France has just approved a policy proposed by President Francois Hollande’s to implement a 75 percent tax on high earners. The policy has been implemented in an effort to address the country’s budget gap.
Last year the Constitutional Council disapproved the proposal, but the government recently made a few changes to the proposal and the Council gave the “millionaire’s tax” the green light.
The Socialist government had initially planned on implementing the high tax rate directly on individuals but the court ruled that 66 percent is the legal maximum.
The government modified the proposal to make employers liable for part of the 75 percent tax on salaries above one million euros (1.375 million U.S. dollars) for this year and next.
There will be a cap at 5 percent of the company’s turnover.
The French Economy Ministry said the following in an e-mailed statement:
“The companies that pay out remuneration above 1 million euros will, as expected, be called upon for an effort of solidarity on remuneration paid in 2013 and 2014.”
The proposal has not been very well received by businesses and wealthy individuals, with the French film star Gerard Depardieu leaving the country in protest.
However, recent polls suggest that the majority of the country is for the temporary tax increase.

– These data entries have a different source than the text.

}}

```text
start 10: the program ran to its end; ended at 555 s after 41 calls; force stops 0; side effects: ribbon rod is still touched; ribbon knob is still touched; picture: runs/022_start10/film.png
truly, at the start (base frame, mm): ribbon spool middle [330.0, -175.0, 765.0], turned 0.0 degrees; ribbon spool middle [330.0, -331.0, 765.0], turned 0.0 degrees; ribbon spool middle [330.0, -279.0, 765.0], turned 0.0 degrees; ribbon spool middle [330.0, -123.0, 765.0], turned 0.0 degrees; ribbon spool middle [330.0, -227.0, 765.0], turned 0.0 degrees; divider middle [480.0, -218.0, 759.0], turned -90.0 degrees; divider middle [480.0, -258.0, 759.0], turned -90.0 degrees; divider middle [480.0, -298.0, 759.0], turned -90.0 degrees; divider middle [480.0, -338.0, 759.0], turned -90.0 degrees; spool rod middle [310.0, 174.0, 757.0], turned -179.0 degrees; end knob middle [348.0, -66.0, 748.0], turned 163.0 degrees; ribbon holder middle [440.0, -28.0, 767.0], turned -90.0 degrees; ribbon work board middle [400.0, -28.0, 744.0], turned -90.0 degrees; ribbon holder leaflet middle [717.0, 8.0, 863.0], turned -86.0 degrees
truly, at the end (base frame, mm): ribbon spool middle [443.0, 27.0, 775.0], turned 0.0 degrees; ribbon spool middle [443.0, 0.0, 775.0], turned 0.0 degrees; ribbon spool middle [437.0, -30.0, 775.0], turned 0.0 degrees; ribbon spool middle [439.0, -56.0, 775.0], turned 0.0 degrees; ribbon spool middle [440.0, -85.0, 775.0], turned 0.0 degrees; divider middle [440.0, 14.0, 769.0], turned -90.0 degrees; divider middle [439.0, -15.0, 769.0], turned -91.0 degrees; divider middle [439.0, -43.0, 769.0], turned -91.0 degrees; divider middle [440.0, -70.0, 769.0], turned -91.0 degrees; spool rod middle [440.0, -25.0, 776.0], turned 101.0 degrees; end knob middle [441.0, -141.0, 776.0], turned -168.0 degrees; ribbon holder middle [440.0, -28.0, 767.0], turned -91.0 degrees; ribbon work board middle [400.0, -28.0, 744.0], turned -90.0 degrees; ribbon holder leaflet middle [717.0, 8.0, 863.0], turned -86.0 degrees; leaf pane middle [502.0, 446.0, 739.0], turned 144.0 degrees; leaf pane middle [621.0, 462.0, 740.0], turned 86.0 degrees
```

In an interview with the BBC, tax lawyer, Mr Tripet, expressed his concerns:
“I asked many of my clients who have children between 25 and 35, and nine-tenths of them are studying or working abroad. Certainly, France has got used to the ambitious and well qualified moving abroad in their 20s to make money and see the world.”
He added:
“It has always consoled itself with the thought that when they settle down and start a family, the excellent tax breaks for families, the education system and generous benefits will bring them home again. The danger is that very high tax rates make it less likely they will return.”